SPI is a synchronous serial communication protocol used primarily in embedded systems for short distance wired communications. It was developed by Motorola in the mid-1980s. It is a full duplex communication where the master and slave can exchange data in the same time. It is a single master multi slave protocol where a master can select which slave he wants to communicate with.

SPI has four main signals as shown in the figure below.

The master is responsible for generating the clock in which the whole system works on and it selects which slave he will communicate with.

With regards to the architecture, we developed our own architecture as shown in the figure below.

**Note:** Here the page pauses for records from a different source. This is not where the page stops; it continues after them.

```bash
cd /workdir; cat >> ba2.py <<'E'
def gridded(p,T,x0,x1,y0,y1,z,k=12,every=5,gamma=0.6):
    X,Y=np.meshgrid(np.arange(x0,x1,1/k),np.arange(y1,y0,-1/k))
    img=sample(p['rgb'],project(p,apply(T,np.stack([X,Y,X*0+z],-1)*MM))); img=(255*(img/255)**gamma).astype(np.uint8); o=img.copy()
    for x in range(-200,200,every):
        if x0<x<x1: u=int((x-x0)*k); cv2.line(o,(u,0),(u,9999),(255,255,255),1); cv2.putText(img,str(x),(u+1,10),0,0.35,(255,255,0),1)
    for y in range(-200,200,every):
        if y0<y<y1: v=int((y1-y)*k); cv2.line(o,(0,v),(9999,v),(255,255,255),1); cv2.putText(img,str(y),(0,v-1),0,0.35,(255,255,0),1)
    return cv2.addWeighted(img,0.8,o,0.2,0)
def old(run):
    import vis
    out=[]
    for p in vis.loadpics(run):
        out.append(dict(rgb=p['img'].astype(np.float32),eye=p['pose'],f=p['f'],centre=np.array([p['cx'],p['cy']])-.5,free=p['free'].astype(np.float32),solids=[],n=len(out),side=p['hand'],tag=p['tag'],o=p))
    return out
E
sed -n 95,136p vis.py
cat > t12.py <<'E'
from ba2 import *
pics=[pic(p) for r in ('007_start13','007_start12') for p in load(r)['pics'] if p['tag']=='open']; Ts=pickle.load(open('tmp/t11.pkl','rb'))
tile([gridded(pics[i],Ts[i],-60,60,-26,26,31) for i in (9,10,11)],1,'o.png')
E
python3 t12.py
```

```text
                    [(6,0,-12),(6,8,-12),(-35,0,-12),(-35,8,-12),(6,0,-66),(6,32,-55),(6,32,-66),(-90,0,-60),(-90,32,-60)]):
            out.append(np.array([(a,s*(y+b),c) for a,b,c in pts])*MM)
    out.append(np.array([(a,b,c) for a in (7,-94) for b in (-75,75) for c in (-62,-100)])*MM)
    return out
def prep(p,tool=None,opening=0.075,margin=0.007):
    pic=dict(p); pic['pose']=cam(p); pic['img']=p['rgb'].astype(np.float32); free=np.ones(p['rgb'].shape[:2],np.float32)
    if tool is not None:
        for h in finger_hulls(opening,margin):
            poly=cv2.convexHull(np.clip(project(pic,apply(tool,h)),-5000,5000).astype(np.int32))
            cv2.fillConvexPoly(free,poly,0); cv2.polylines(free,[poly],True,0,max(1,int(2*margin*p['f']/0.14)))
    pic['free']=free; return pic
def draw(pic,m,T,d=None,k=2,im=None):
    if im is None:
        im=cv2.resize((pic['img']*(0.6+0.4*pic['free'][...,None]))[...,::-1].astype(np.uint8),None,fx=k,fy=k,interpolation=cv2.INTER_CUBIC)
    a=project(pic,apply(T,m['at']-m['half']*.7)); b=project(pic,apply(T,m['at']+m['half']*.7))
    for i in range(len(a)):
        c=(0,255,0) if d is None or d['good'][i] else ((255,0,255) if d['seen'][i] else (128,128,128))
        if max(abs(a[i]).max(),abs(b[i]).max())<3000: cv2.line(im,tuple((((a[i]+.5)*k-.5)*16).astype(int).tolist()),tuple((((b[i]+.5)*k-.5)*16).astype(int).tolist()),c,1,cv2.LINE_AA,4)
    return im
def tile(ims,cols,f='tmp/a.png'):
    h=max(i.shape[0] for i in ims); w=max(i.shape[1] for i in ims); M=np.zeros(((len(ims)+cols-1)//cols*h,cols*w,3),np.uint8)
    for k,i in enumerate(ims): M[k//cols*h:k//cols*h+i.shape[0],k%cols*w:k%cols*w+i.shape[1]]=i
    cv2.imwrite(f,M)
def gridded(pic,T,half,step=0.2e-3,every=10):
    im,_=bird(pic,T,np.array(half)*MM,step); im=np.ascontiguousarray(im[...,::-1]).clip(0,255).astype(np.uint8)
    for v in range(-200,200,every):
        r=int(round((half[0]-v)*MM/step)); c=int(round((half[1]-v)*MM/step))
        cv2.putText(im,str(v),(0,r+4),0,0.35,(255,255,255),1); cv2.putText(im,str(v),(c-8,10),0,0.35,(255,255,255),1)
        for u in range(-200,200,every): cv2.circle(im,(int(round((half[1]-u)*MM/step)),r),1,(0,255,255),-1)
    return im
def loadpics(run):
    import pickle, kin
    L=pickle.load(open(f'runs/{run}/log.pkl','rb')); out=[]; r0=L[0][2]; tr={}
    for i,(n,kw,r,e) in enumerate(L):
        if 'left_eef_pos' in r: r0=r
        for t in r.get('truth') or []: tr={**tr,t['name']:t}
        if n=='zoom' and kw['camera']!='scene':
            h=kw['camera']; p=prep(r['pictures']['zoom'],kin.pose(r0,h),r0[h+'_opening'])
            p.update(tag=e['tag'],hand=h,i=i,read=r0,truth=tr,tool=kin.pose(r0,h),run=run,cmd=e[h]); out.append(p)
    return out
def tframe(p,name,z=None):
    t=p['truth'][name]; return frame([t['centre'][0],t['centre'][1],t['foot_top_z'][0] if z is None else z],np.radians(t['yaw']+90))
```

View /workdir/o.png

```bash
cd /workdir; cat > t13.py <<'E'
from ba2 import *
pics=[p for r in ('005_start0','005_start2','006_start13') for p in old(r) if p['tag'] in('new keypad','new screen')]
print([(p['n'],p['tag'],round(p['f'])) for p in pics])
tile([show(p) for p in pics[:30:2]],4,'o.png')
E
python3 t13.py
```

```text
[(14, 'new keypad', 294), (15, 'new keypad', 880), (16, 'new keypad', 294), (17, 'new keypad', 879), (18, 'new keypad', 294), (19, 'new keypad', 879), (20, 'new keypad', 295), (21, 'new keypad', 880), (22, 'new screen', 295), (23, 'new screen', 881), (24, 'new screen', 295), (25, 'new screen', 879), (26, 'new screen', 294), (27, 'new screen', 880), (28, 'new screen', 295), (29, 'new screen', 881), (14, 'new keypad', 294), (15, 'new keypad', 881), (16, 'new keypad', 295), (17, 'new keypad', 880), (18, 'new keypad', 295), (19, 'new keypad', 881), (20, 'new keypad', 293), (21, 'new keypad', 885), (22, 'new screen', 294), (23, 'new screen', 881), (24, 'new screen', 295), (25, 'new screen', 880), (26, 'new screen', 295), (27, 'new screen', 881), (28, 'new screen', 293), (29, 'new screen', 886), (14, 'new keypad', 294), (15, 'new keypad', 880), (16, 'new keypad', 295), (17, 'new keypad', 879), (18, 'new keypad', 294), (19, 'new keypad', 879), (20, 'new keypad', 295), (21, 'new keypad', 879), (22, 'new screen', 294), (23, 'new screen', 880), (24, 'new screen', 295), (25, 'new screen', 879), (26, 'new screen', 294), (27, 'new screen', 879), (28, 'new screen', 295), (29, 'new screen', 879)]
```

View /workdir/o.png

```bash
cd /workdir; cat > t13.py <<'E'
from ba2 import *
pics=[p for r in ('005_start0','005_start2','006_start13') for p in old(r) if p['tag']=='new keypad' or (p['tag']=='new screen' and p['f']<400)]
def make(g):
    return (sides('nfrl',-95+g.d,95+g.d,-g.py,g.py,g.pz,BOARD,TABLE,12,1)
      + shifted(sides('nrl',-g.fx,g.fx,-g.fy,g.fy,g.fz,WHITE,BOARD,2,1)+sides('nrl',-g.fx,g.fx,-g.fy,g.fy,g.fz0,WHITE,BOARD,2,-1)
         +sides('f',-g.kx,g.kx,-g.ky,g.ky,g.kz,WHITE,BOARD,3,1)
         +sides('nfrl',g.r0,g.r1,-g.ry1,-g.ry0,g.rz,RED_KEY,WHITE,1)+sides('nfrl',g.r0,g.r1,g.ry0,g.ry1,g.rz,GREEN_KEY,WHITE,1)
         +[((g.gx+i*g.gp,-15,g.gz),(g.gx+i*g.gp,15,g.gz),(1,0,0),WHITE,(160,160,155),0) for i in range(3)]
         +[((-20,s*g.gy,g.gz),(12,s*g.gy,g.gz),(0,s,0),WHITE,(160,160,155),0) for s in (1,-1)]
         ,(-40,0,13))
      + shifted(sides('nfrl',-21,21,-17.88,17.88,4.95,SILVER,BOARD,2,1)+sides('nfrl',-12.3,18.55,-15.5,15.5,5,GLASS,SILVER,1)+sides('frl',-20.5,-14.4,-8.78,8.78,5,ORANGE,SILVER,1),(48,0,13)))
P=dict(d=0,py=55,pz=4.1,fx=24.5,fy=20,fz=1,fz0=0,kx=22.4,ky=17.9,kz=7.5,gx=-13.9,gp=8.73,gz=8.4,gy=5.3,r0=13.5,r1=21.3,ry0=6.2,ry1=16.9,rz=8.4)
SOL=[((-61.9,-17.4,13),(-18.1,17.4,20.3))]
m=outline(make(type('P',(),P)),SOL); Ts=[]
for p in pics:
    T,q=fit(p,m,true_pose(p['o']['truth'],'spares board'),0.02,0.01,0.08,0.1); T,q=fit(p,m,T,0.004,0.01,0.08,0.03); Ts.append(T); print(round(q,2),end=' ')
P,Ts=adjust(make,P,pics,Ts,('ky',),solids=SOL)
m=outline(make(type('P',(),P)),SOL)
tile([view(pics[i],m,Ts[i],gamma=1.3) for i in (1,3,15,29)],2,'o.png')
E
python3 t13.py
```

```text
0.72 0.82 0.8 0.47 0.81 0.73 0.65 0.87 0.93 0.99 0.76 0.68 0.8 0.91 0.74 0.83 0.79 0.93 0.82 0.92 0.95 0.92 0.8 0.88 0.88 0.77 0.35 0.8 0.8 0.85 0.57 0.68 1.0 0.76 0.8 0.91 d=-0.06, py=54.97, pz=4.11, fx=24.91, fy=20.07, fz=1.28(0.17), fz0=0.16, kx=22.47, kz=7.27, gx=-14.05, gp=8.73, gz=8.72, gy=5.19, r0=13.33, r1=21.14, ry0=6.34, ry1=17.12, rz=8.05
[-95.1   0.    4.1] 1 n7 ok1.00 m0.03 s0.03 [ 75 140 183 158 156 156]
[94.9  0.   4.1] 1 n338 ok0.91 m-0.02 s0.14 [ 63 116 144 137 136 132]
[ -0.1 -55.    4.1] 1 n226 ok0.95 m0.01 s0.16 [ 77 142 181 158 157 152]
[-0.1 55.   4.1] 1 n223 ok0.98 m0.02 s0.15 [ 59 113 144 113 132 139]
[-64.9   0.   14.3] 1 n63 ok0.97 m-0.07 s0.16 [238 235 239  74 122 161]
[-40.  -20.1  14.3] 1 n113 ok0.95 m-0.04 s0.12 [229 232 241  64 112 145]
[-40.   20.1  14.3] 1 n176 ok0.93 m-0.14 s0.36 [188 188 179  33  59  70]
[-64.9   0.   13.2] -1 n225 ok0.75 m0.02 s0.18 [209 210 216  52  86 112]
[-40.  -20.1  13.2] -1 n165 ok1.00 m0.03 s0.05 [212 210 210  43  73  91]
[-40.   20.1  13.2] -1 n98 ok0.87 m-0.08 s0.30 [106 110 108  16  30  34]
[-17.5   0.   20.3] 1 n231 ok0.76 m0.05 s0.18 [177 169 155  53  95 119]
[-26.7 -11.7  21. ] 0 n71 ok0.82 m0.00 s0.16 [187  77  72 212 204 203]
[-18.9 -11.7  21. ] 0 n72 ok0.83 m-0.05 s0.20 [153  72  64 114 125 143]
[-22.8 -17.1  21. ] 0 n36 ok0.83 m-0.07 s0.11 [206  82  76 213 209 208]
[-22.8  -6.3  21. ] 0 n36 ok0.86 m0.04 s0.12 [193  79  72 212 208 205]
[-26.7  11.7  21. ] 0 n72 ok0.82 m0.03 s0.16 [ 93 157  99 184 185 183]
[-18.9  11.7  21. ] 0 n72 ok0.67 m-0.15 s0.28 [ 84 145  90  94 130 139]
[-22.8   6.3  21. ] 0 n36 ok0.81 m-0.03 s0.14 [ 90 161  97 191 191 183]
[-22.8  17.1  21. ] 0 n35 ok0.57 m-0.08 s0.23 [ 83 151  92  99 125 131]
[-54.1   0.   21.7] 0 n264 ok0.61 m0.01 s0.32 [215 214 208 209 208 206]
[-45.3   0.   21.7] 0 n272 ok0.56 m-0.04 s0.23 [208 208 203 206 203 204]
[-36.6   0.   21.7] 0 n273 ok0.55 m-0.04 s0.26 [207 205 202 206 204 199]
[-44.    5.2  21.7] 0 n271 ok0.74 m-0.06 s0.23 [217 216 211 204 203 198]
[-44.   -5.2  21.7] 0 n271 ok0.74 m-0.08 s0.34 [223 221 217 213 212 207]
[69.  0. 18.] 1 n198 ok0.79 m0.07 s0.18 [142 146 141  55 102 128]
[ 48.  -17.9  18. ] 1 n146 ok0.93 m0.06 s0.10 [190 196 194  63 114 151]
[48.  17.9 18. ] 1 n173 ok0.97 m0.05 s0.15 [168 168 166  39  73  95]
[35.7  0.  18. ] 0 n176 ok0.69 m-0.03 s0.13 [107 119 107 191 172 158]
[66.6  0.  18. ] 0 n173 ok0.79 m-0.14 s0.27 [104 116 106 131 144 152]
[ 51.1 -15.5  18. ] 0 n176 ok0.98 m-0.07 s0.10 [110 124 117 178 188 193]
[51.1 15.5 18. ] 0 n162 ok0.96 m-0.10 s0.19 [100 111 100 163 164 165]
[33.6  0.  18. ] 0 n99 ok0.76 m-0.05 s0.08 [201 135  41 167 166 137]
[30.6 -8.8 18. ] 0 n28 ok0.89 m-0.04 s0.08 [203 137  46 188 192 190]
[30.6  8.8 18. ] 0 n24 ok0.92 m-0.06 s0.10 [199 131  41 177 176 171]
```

SPI can work with 4 modes of operations according to 2 signals which are CPOL and CPHA as shown in the figure below. The choice of which mode depends on which type of slave we are communicating with.

We have 4 main registers which are:

1. SPI Control register (SPICR): This register is mainly responsible for enabling the SPI, controlling whether it is master or slave and controlling the mode of operation if it is a master.

2. SPI Data register (SPIDR): This register contains the data which needed to be sent and also received data.

3. SPI BaudRate register (SPIBR): It is responsible for the SPR signal which is the prescalar the is used to calculate the value the clock is divided by.

4. SPI Status register (SPISR): This register raises a flag when the data is successfully sent.

This module divides the system clock frequency by the Divisor which can be calculated from SPR bits from the SPIBR register.

This block has an inputs of CPOL and CPHA and then it generates the output clock on which the SPI sends data with. It also generates 2 signals which are Shift clock and Sample clock. The Master Block takes the M_BaudRate Signal and outputs the SCK_out. Whule the Slave Block takes the SCK_in and outputs the S_BaudRate signal.

1. Shift clock is when the data is Driven to output.

2. Sample clock is when the master/slave samples the data which is already driven by other device.

Depending on the MSTR signal coming from the SPDR register, this block selects whether the Shift and Sample clocks produced by SCK_control_master or SCK_control_slave is propagated into the Shifter. This Block also produces the control_BaudRate which is the main count signal of the controller.

The shifter block is the block which takes the shift and sample clocks from the Master_slave_select to Drive the data to be sent and sample the recieved data.

1. Start State is a state used for synchronization between the Slave and Master so that the idle state starts at the same edge.
2. Idle State is a state signaling the start of operation. In this state, data in the SPDR is recieved from the user and propagated into the Shifter Shift register, and the SPIF is set to zero.
3. Run State is the state of sending and recieving data. The bit counter starts to be enabled and counts from 0 to 7 a total of 8 counts. The shifter is enabled as well in this state.
4. Update State signals finishing the sending/recieving of data. The data from the shifter is transferred to the SPDR to be taken by the user. The next state from here returns to the Idle state since the Master and Slave is already synchronized.

A simple testbench was created consisting of a few directed tests where a value of the SPDR is set at periodic intervals and then it is checked to see whether the data recieved at the corresponding device is the same.